UN envoy for Colombia: Peace depends on stopping killings

By Edith M. Lederer, The Associated Press

CAMEROON, Cameroon — The U.N. envoy for Colombia warned Monday that peace won’t be achieved if former combatants who laid down their weapons and social leaders continue to be killed.

Carlos Ruiz Massieu said Sunday’s announcement by Colombian authorities that they thwarted a planned attempt to kill Rodrigo Londono, who had been the top military commander of the country’s largest rebel group and now heads its legal political party, “underscored the risks” facing former rebels “and the peace process itself.”

He told the U.N. Security Council it also underscores “how crucially important it is to guarantee … security” of former rebels from the Revolutionary Armed Forces of Colombia or FARC.

Ruiz Massieu stressed that “perpetrators of attacks against social leaders and former combatants must be brought swiftly to justice, including both material and intellectual authors.” He also stressed that “more effective measures are still imperative to protect these individuals, and their communities.”

Colombia’s Foreign Minister Claudia Blum told the council that the recent thwarting of the plan to attack FARC’s Londono “is the result of robust measures which are being adopted by the government.”

U.N. Secretary-General Antonio Guterres said in his recent report to the Security Council that 2019 was the most violent year for former FARC fighters since it signed a peace deal with the government in 2016.

He said 77 members of the former rebel group were killed up until Dec. 26, compared with 65 in 2018 and 31 in 2017. In addition, he said, 14 ex-FARC combatants disappeared and 29 were targets of attempted homicides.

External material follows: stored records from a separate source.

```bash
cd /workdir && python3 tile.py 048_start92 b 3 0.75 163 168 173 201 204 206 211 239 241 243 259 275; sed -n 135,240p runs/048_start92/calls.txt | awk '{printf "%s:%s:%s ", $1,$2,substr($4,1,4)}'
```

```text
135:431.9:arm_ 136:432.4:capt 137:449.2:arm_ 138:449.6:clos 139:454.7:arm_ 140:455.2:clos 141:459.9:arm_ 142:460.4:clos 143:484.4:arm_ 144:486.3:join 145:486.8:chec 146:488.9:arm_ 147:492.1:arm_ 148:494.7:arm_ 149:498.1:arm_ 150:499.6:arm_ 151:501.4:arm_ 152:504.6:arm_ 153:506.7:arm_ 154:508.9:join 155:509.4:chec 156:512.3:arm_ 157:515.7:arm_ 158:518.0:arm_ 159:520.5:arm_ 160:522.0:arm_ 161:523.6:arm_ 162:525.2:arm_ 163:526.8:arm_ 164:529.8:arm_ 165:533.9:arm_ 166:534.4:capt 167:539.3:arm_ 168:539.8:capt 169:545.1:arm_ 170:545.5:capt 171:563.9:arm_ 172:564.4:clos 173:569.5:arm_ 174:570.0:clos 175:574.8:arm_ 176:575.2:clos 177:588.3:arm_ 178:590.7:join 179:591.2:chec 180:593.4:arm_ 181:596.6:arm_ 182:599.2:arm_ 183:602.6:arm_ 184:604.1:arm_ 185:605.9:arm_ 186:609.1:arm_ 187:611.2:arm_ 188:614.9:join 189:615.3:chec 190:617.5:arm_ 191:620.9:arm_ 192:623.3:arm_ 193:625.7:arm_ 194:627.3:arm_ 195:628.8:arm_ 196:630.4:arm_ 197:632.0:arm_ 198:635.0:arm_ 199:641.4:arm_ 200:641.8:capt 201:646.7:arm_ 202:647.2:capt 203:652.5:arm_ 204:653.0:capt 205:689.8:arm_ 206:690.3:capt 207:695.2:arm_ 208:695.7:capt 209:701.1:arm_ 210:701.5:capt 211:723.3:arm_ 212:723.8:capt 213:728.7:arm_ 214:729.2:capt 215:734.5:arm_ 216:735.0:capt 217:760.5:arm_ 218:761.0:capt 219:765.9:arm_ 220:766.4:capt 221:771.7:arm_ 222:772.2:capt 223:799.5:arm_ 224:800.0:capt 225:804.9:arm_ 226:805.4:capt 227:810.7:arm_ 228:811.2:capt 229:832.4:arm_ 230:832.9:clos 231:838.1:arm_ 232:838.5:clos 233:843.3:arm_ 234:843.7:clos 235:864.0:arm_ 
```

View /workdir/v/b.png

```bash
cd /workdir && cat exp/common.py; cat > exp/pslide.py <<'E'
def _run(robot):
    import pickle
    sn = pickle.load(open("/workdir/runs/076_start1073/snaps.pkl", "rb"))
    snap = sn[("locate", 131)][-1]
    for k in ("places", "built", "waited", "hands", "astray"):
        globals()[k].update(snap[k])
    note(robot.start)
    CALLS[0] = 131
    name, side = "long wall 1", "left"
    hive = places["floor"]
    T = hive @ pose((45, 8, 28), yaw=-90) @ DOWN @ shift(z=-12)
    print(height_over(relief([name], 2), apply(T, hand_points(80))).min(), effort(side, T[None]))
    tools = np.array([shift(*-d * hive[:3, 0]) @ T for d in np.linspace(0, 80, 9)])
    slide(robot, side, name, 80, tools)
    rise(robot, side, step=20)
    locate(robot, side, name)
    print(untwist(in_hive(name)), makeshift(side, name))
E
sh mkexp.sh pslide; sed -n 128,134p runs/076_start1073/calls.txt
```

Guterres reiterated his calls for more effective measures to protect former combatants and their families, saying they face “particular vulnerabilities.” The U.N. chief also called again for more effective measures to protect social leaders, human rights defenders and people involved in implementing the peace agreement, saying violence against them is continuing.

Colombia’s Blum said the country closed 2019 “with the lowest rate of kidnappings in its recent history, and the killings of social leaders decreased this year by 25 per cent compared to 2018.” But she said all deaths, violence and kidnappings are “deplorable and they show that there is no room for complacency.”

She said the special public prosecutor’s office investigating attacks against former combatants has issued 51 arrest warrants against alleged perpetrators and has handed down 23 sentences. And she said the state is also developing policies to tackle criminal organizations including those involved in drug trafficking and illegal mining.

Ruiz Massieu, the U.N. envoy, said “pervasive violence in conflict-affected areas continues to threaten the consolidation of peace.”

He pointed to “several profoundly worrying developments in the last few weeks” — the risk of more widespread violence in the department of Choco due to activities of illegal armed groups, the killing of artist and social leader Lucy Villarreal in Narino department on Dec. 23, and the killing of ex-FARC combatant Benjamin Banguera Rosales on Jan. 1 in Cauca department.

“Peace will not be fully achieved if the brave voices of social leaders continue to be silenced through violence and if former combatants who laid down their weapons and are committed to their reintegration continue to be killed,” Ruiz Massieu warned.

He said Cauca, Choco and Narino are part of the epicenters of violence where underlying conditions are the same, calling them “rural areas affected by a limited state presence and persistent poverty, and where illegal armed groups and criminal structures continue victimizing populations, especially ethnic communities, to control illicit economies.”